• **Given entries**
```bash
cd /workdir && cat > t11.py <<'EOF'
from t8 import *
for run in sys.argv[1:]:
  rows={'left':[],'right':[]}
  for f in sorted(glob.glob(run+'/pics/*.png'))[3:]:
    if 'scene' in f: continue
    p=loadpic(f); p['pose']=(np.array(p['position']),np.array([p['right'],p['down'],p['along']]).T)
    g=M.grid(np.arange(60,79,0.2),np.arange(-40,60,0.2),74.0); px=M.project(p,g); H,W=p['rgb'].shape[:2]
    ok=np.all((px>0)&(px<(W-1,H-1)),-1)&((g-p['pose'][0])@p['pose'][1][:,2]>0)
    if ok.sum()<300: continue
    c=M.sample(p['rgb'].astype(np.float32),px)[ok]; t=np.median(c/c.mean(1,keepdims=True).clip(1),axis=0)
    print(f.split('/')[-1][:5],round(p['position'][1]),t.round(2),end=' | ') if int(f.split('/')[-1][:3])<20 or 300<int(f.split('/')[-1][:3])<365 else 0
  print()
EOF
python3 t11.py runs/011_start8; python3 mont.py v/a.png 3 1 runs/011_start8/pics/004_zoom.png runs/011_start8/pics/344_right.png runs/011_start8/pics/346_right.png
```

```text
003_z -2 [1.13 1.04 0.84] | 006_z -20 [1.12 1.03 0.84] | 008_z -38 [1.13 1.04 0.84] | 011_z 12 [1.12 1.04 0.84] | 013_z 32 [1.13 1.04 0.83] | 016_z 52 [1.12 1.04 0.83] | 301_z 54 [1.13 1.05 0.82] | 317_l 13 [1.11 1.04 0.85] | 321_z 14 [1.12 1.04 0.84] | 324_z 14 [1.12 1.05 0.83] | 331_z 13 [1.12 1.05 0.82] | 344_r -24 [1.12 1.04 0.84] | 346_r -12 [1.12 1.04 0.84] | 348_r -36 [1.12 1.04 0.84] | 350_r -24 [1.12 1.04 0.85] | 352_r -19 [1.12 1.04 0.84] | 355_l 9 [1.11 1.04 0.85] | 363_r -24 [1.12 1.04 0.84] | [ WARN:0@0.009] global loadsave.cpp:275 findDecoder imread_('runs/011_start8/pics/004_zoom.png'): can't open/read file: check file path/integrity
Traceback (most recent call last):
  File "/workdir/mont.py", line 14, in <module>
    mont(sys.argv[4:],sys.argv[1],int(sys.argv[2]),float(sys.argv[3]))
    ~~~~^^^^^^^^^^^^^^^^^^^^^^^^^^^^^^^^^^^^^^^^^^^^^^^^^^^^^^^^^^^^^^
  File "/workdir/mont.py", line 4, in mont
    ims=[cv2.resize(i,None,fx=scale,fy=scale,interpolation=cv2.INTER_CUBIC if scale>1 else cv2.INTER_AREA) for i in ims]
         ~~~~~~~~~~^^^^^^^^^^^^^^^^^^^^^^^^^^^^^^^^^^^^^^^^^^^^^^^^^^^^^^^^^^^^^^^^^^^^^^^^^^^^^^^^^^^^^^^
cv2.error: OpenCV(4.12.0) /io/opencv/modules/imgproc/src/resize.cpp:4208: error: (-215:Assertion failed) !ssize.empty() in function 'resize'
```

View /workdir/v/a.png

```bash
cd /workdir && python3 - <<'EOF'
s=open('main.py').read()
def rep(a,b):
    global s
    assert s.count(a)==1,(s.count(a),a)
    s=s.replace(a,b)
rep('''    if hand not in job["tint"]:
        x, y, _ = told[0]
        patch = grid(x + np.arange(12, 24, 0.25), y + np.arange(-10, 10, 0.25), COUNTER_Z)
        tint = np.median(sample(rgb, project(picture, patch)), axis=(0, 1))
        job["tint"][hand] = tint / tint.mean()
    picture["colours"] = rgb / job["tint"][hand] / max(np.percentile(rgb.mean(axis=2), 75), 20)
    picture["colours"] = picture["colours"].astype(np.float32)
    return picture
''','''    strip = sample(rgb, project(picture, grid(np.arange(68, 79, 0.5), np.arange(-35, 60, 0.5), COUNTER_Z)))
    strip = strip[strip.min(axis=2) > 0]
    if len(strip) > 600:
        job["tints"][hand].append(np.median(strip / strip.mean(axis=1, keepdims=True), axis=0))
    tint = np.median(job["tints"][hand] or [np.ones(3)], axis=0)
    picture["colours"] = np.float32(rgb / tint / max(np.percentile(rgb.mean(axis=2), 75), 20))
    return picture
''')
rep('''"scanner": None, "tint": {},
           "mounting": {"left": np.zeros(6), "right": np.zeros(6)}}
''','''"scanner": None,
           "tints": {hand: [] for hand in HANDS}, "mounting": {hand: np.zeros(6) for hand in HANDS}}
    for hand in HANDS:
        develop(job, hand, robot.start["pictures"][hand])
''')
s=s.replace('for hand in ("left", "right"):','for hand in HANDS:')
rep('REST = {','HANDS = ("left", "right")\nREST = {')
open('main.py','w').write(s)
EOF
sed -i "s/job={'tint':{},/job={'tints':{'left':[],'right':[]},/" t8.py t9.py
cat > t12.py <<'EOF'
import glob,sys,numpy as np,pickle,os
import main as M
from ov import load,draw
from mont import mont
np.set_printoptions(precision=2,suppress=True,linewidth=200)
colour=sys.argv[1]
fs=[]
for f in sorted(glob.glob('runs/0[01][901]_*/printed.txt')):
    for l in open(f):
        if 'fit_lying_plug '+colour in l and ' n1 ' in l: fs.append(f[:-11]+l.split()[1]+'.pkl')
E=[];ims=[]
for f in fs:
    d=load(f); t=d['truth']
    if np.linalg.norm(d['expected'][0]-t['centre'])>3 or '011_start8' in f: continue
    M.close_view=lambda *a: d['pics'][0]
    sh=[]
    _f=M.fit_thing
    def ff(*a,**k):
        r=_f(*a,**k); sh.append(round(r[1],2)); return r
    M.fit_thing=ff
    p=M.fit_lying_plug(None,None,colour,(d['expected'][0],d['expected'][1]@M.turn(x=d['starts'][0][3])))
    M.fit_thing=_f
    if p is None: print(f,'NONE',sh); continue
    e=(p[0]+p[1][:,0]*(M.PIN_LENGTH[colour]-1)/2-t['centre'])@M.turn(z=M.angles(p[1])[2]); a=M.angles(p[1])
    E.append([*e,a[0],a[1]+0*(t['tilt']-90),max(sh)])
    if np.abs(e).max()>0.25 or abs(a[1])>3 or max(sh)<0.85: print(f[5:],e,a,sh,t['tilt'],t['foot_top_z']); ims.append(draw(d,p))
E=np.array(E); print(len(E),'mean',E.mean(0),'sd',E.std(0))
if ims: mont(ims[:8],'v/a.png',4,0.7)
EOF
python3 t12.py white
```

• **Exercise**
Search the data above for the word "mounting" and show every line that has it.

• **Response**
           "mounting": {"left": np.zeros(6), "right": np.zeros(6)}}
           "tints": {hand: [] for hand in HANDS}, "mounting": {hand: np.zeros(6) for hand in HANDS}}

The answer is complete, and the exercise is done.